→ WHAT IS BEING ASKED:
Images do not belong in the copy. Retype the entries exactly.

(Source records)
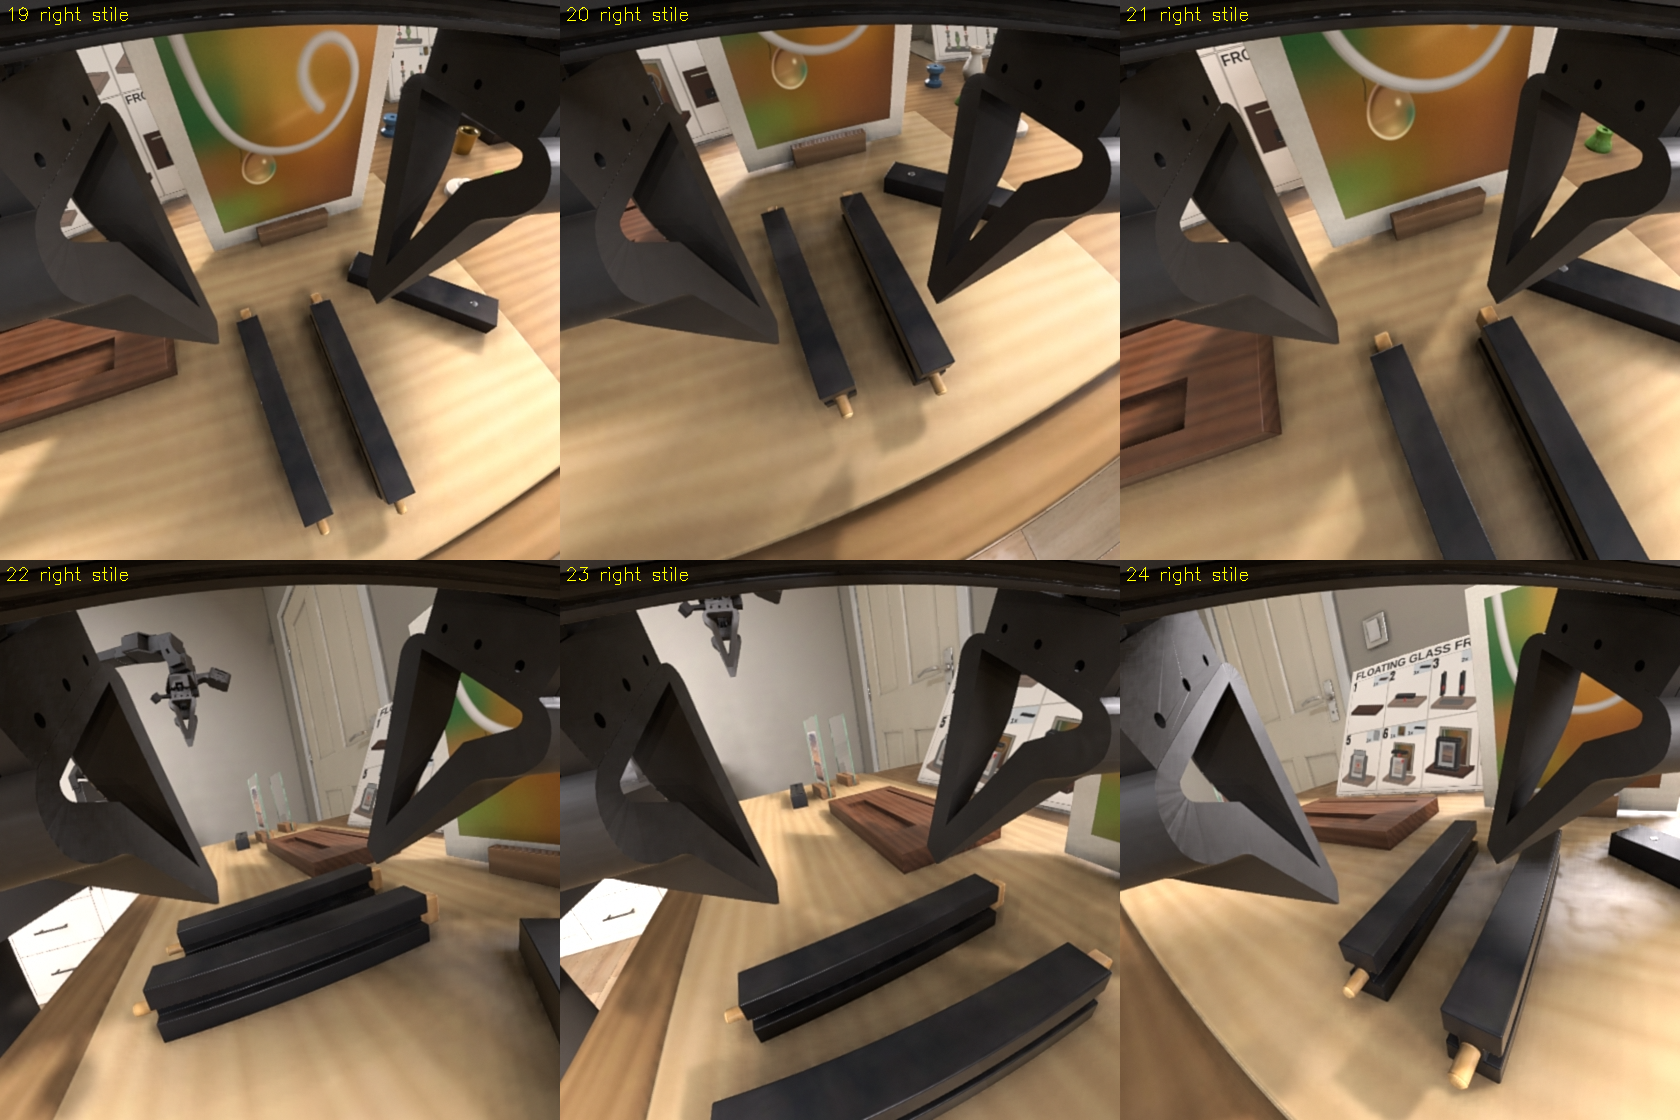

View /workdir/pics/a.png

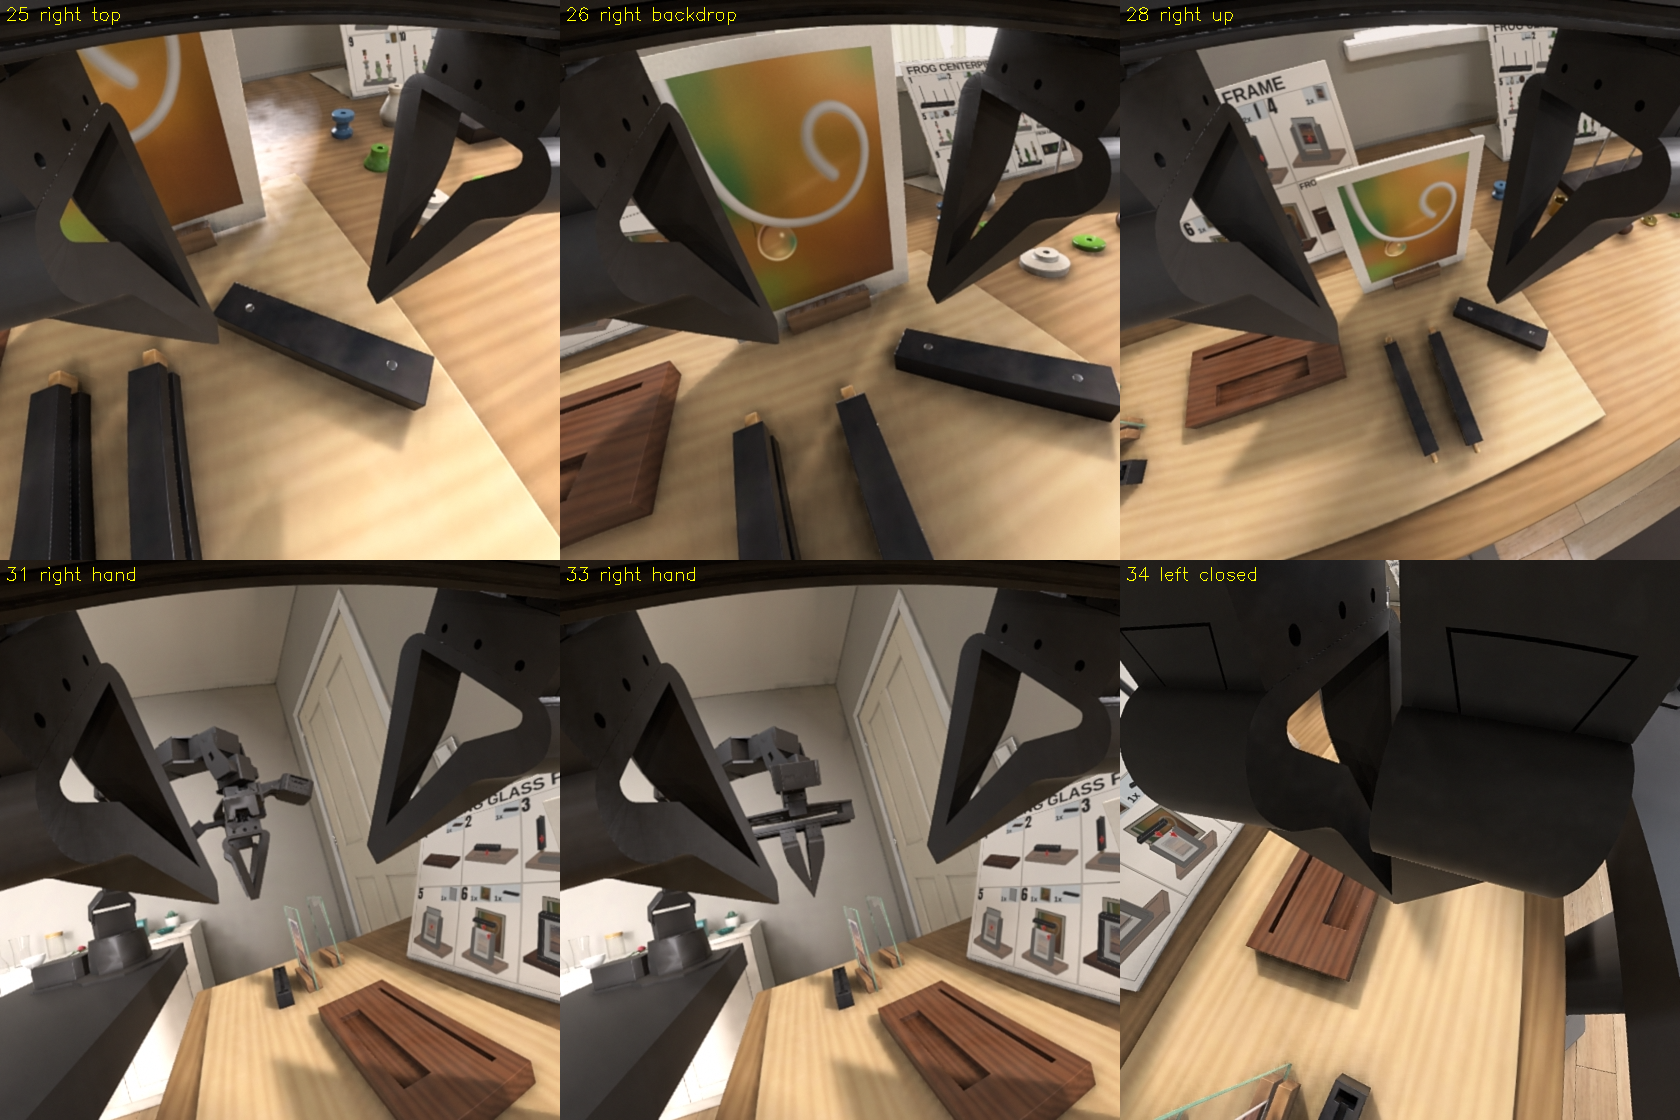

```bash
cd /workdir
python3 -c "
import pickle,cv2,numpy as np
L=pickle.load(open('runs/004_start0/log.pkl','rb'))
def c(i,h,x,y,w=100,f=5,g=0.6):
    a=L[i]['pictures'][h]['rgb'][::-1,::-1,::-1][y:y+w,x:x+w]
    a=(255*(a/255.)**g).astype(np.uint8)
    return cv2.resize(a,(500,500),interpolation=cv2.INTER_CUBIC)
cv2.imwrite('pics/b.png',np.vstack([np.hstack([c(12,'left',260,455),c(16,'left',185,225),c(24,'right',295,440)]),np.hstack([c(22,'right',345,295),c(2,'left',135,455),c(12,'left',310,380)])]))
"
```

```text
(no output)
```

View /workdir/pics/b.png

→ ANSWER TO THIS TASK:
View /workdir/pics/a.png


```bash
cd /workdir
python3 -c "
import pickle,cv2,numpy as np
L=pickle.load(open('runs/004_start0/log.pkl','rb'))
def c(i,h,x,y,w=100,f=5,g=0.6):
    a=L[i]['pictures'][h]['rgb'][::-1,::-1,::-1][y:y+w,x:x+w]
    a=(255*(a/255.)**g).astype(np.uint8)
    return cv2.resize(a,(500,500),interpolation=cv2.INTER_CUBIC)
cv2.imwrite('pics/b.png',np.vstack([np.hstack([c(12,'left',260,455),c(16,'left',185,225),c(24,'right',295,440)]),np.hstack([c(22,'right',345,295),c(2,'left',135,455),c(12,'left',310,380)])]))
"
```

```text
(no output)
```

View /workdir/pics/b.png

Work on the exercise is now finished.